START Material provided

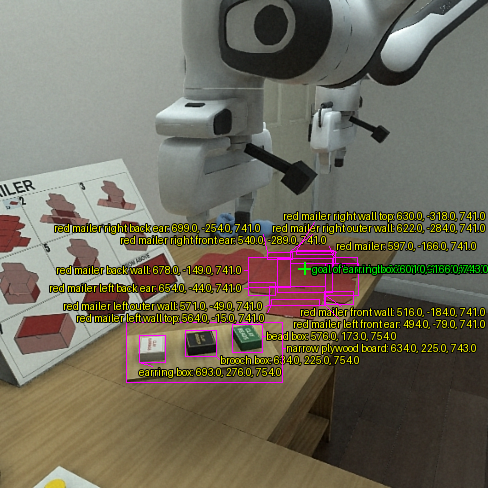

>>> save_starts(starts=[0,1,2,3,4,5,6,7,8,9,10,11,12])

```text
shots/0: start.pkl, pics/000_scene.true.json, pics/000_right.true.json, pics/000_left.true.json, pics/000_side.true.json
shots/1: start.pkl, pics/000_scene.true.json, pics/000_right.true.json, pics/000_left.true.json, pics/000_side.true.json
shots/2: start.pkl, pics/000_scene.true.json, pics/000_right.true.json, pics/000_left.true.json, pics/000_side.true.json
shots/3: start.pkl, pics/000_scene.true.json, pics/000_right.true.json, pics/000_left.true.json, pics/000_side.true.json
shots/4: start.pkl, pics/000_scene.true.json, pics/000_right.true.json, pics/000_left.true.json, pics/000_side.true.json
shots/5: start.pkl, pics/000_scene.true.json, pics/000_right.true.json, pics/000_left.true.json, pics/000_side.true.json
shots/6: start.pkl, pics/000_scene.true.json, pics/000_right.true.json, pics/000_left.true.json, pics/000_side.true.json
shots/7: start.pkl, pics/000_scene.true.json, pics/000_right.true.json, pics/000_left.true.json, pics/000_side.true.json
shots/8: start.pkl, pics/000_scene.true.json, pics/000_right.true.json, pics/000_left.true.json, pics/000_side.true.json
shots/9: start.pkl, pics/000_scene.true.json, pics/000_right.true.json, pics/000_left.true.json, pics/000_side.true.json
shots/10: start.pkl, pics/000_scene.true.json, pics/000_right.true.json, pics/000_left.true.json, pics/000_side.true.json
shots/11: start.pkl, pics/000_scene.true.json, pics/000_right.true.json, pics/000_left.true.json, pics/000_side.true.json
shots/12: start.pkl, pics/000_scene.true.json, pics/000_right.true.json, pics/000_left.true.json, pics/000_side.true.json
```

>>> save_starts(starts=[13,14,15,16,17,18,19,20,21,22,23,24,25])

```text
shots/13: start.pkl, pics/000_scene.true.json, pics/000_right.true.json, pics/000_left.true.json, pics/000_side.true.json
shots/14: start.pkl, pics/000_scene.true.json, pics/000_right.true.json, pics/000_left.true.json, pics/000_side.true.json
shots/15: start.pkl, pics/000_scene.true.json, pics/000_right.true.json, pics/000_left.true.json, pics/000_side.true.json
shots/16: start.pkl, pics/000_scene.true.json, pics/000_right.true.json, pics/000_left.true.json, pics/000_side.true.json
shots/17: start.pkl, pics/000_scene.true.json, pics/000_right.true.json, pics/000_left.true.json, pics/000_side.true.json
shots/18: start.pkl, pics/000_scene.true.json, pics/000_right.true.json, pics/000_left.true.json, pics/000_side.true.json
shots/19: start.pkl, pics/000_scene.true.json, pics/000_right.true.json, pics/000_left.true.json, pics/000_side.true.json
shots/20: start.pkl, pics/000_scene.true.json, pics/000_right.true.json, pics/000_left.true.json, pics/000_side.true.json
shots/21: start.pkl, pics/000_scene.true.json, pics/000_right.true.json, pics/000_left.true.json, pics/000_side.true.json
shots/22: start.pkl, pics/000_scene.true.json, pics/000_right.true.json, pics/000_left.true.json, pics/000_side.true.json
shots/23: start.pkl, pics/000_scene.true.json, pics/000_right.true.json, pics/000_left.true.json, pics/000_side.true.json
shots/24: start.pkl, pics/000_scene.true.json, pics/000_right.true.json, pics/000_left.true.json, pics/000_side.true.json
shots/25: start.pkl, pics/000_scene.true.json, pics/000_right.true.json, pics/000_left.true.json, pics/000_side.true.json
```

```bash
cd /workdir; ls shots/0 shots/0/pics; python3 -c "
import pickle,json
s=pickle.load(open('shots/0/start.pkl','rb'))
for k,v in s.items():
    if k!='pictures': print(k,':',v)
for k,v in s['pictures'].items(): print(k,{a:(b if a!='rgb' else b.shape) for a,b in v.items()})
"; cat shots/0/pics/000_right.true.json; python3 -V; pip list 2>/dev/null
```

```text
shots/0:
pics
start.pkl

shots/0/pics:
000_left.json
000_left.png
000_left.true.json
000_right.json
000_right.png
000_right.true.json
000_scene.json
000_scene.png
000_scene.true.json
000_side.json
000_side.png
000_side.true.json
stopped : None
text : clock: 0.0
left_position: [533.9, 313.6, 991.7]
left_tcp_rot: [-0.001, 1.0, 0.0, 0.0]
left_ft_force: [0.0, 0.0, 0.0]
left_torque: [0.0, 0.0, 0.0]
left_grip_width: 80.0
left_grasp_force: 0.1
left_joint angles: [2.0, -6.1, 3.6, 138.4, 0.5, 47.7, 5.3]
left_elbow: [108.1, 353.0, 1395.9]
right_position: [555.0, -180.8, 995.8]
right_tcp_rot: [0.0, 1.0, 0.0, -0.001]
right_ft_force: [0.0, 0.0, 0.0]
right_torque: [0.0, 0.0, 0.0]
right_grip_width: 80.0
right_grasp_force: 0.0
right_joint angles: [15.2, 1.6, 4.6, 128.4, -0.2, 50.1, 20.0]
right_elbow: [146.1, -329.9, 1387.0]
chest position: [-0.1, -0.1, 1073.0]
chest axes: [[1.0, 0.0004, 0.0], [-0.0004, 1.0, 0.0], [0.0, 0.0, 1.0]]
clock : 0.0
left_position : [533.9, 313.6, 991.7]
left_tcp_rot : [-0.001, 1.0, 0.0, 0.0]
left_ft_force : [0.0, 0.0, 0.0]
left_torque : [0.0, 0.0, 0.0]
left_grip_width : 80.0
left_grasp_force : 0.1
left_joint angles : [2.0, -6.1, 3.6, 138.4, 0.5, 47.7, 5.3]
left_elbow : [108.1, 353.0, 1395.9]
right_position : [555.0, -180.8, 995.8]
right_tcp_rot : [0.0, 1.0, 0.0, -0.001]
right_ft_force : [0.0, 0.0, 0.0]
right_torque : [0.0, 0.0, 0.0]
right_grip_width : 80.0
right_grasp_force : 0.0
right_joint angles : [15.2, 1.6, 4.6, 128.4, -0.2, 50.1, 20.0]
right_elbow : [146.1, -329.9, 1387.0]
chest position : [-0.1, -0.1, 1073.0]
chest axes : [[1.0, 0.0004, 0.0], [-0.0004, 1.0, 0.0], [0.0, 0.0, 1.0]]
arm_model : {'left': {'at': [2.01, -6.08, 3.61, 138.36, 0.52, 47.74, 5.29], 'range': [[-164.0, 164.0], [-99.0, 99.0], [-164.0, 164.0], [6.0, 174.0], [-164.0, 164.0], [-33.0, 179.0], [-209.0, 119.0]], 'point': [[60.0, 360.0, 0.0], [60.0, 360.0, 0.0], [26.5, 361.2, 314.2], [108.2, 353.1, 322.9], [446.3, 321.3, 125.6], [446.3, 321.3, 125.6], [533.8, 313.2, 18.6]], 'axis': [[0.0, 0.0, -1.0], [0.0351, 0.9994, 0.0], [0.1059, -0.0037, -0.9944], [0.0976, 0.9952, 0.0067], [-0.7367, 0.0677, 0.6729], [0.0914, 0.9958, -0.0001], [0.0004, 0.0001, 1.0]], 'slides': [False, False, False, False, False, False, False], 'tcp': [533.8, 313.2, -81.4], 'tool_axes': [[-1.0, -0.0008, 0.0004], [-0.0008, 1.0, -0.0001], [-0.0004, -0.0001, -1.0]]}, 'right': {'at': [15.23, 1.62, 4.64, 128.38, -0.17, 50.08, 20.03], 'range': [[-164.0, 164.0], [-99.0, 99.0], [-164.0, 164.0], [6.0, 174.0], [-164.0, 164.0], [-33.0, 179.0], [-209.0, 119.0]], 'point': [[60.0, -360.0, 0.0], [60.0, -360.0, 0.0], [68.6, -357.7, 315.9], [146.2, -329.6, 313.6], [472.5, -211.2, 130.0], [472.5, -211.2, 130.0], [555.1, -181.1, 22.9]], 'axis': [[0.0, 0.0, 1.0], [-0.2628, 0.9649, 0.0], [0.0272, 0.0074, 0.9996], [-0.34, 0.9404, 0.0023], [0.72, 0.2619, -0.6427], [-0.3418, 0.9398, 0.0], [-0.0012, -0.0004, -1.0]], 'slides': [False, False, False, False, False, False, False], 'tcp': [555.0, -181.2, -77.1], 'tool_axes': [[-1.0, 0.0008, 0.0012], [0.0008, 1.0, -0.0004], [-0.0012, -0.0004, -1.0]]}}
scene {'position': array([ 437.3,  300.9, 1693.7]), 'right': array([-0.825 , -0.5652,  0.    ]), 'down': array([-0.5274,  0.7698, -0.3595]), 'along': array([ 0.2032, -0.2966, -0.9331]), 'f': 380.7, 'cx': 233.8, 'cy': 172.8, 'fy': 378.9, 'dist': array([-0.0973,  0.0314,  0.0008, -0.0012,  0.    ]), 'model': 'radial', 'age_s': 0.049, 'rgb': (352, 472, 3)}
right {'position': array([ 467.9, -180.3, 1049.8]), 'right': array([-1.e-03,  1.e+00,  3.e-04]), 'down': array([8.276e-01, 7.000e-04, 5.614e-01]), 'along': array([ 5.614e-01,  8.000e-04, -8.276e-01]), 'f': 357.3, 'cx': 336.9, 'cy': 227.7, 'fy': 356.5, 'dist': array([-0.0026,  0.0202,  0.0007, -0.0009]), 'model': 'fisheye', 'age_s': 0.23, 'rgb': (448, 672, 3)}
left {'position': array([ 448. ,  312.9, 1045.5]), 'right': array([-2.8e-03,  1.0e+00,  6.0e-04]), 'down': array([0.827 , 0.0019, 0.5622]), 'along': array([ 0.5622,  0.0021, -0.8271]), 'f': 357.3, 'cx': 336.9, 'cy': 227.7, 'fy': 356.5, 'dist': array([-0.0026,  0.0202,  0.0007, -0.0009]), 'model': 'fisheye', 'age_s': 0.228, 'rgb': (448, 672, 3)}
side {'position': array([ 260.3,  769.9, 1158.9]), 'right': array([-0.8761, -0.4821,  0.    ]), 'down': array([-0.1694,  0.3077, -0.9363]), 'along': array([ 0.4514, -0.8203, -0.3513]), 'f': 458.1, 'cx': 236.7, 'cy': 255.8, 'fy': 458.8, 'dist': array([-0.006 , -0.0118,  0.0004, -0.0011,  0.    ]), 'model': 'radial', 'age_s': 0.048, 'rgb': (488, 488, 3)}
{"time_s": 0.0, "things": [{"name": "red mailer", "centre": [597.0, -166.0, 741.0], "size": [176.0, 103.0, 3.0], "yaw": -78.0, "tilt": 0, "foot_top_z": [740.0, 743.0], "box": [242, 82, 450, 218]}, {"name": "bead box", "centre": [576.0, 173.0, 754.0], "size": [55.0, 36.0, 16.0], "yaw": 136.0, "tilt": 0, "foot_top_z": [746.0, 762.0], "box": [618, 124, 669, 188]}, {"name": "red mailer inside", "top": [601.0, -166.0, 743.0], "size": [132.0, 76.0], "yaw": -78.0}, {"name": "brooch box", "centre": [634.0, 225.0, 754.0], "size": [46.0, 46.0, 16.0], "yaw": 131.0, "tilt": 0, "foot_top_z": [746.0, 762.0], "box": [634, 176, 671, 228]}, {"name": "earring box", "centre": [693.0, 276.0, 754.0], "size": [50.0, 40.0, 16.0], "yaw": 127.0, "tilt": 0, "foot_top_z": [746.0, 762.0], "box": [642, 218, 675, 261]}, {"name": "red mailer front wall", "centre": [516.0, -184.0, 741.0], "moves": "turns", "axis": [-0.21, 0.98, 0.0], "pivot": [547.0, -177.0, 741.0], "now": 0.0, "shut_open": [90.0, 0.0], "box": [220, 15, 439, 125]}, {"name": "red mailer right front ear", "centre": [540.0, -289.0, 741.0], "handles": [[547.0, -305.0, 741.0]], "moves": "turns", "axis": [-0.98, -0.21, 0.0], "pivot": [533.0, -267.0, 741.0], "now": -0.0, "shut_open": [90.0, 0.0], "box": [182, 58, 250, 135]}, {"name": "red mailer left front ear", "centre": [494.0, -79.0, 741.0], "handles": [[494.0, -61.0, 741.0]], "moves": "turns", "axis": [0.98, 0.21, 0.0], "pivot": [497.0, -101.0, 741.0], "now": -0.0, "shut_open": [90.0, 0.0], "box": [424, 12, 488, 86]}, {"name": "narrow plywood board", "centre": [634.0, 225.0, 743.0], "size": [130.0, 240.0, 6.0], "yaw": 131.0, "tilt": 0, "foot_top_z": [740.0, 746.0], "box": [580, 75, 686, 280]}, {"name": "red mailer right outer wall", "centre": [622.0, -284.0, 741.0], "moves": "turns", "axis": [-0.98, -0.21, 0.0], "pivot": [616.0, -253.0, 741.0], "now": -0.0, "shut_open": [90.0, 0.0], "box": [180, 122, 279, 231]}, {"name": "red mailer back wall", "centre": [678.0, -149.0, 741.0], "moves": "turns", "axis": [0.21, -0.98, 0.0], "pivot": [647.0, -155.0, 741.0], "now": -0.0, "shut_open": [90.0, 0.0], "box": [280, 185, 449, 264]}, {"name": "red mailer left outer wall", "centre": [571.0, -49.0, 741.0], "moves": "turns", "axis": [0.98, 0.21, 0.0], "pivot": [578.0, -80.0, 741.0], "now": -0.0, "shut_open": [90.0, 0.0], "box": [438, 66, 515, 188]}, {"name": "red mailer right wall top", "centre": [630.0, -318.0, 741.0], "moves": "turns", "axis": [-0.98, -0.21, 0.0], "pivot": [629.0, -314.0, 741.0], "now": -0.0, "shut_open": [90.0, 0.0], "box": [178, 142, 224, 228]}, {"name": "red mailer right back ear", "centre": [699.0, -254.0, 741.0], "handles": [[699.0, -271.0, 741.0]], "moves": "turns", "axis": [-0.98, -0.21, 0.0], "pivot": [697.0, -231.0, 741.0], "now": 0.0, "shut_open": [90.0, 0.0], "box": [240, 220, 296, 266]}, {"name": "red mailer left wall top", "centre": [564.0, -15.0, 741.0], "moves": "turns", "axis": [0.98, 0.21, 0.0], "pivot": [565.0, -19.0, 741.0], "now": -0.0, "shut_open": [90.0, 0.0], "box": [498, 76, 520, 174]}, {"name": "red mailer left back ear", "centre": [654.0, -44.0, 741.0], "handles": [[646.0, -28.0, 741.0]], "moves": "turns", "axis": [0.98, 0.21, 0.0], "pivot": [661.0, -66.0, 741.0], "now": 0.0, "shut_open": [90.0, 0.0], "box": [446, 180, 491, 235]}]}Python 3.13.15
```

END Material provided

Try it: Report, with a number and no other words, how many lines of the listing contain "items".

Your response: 2